Pero, hace ya muchos años, las normas del Ministerio de Educación y las conveniencias capitalinas hicieron que la Academia de don Mario dejara de ser operativa porque se llevaron los alumnos por ley, lo cual le llevó a “vender” el edificio al Ayuntamiento de Hermigua, casi o más bien un regalo, porque el cura solo quería esas perras para construir una pista a Los Aceviños, un caserío de difícil comunicación, donde habitaban entonces buenas gentes, pobres y sacrificadas, con quienes el sacerdote tenía especial sensibilidad. Y hasta allá arriba en aquellos ancones subió el cura con sus años uno a uno para indicarle a Enrique Amaya por donde tenía que meter las palas, según el trazado que él mismo ya había estudiado muy bien por aquella montaña.
El dinero de la “venta” de la Academia fue insuficiente para terminar la anhelada pista. Murió don Mario y nadie, ninguna institución pública y tampoco el Ayuntamiento, volvió a interesarse lo más mínimo por finalizar aquello en que había quedado el ahogado proyecto educativo del religioso francés, posiblemente el más grande y meritorio que nunca hubo en la isla. Ya dejaron de ser matorral los árboles que crecieron en el mismo sitio por donde pasaron aquellas palas mecánicas que pretendieron dar cumplimiento a una de las últimas voluntades del “santo” difunto.

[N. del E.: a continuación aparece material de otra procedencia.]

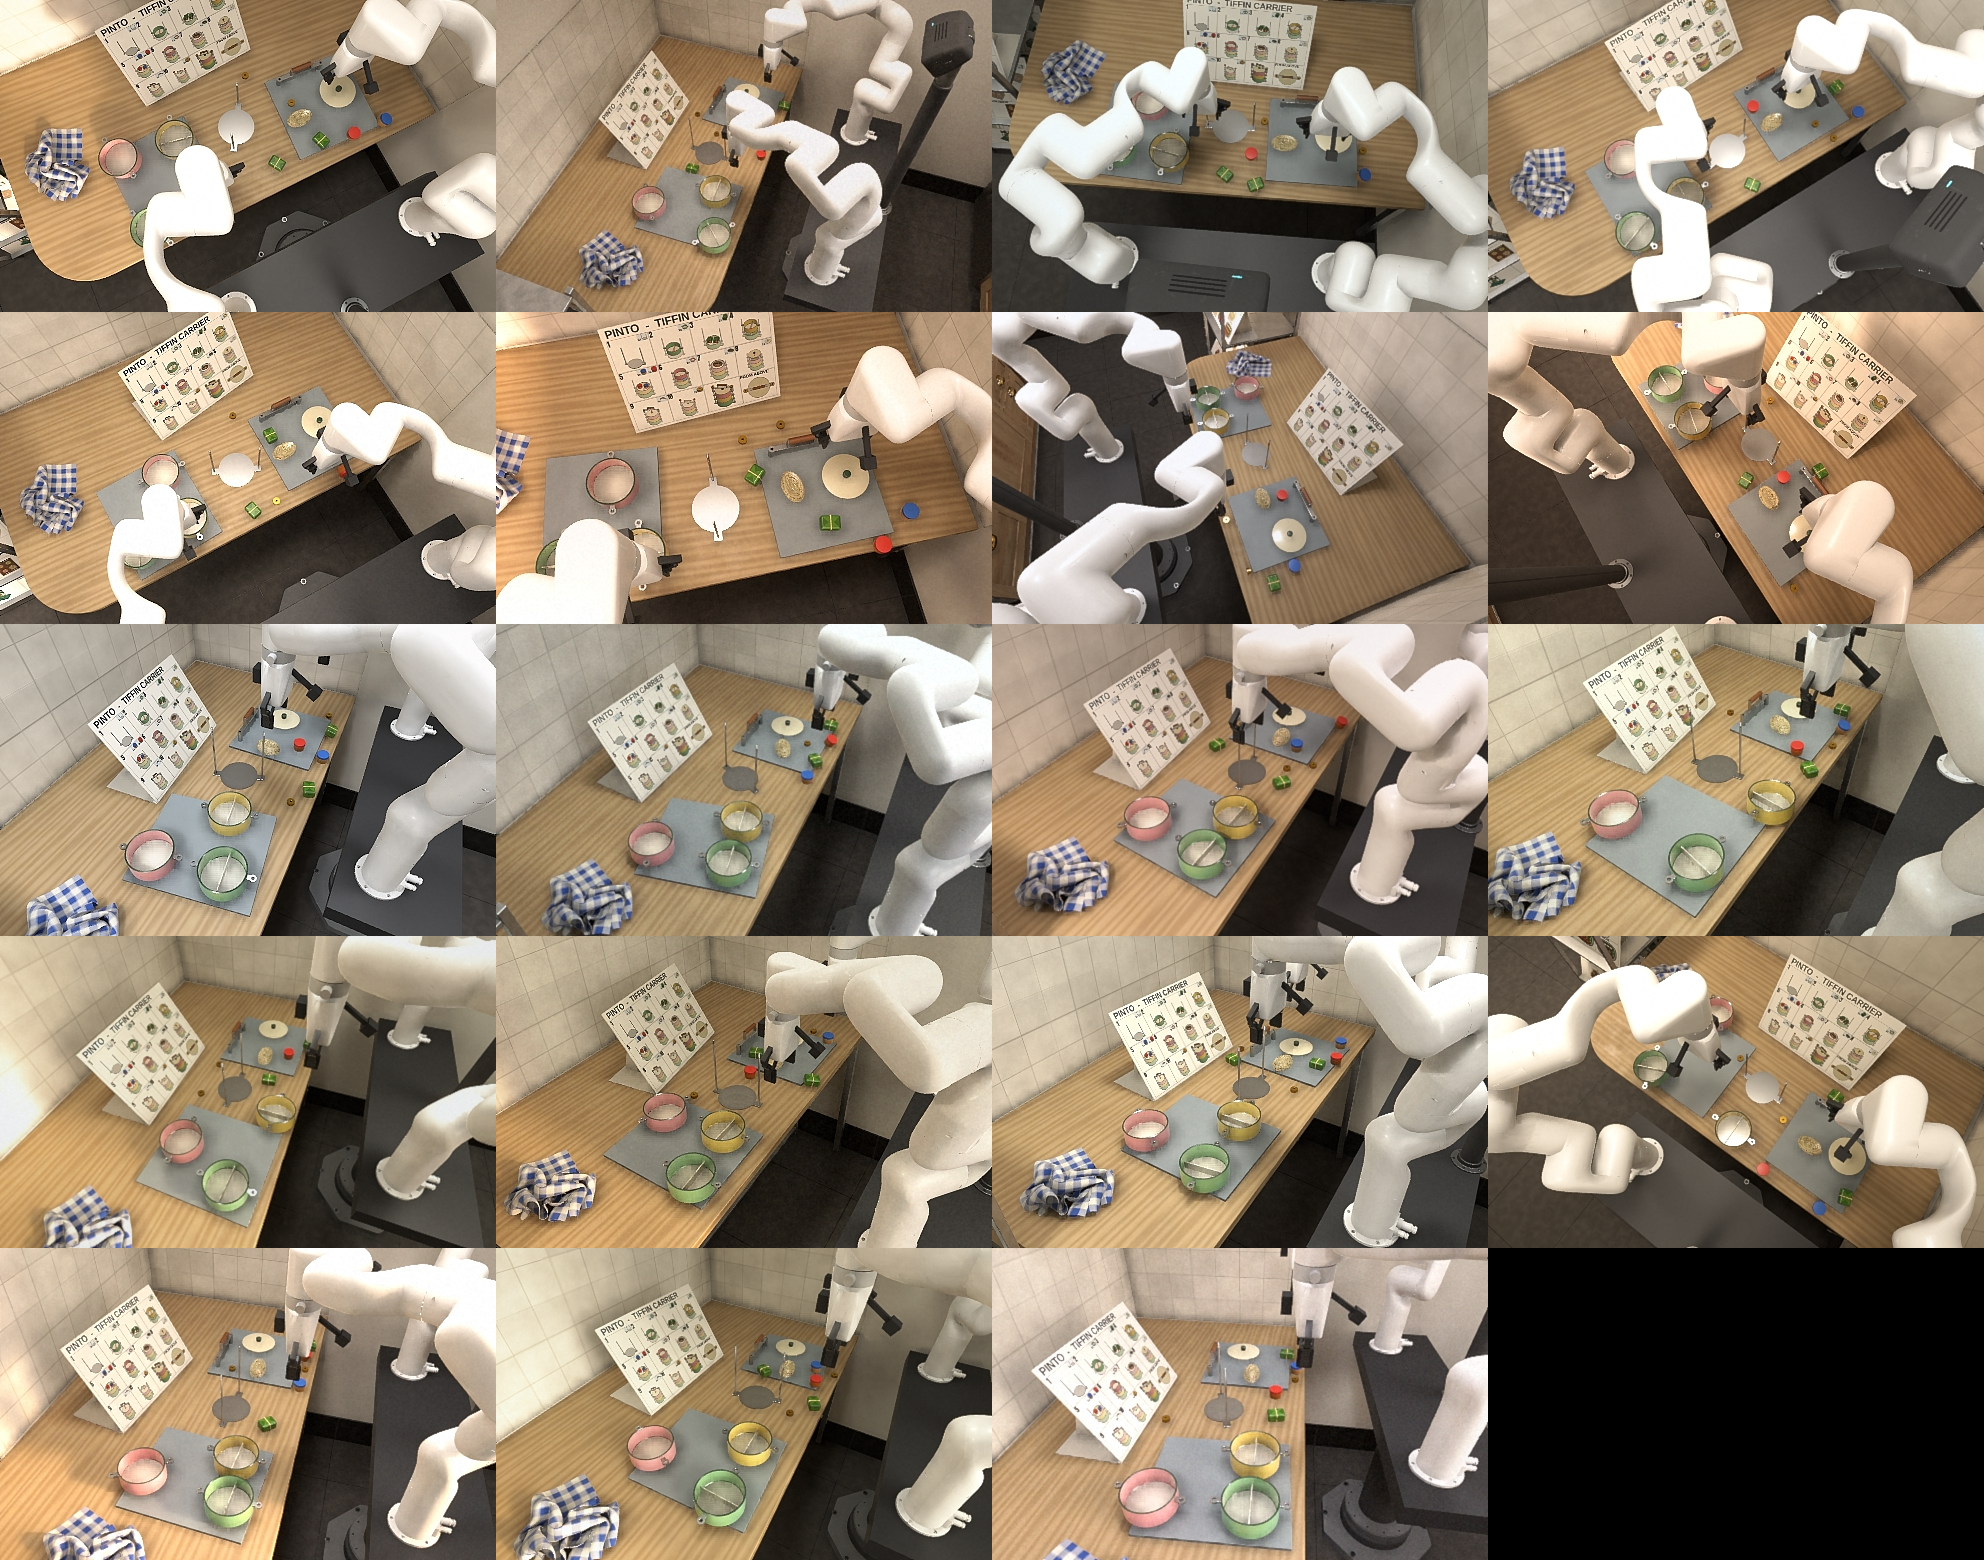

Tampoco durante todos esos años transcurridos, el Ayuntamiento de Hermigua ha dado prácticamente ninguna utilidad al edificio que albergó la Academia Cristo Rey, a pesar de las sucesivas “inyecciones” dinerarias para sus diversas, dicen, remodelaciones y restauraciones tendentes a que llegara a terminar como una Residencia de Vejez que nunca acaba de llegar a puerto.
Y allí, en aquel mojado Cementerio, reposan tristes los restos de Mario Lhermet Vallier, junto a los de otros que desgraciadamente tampoco han visto cumplirse sus últimas voluntades, pero sí a unos “mirlos blancos” comiendo gusanos por los alrededores entre brinco y brinco. Les puedo asegurar, queridos lectores, que hay vivos aún a quienes les sangran las heridas con los picotazos.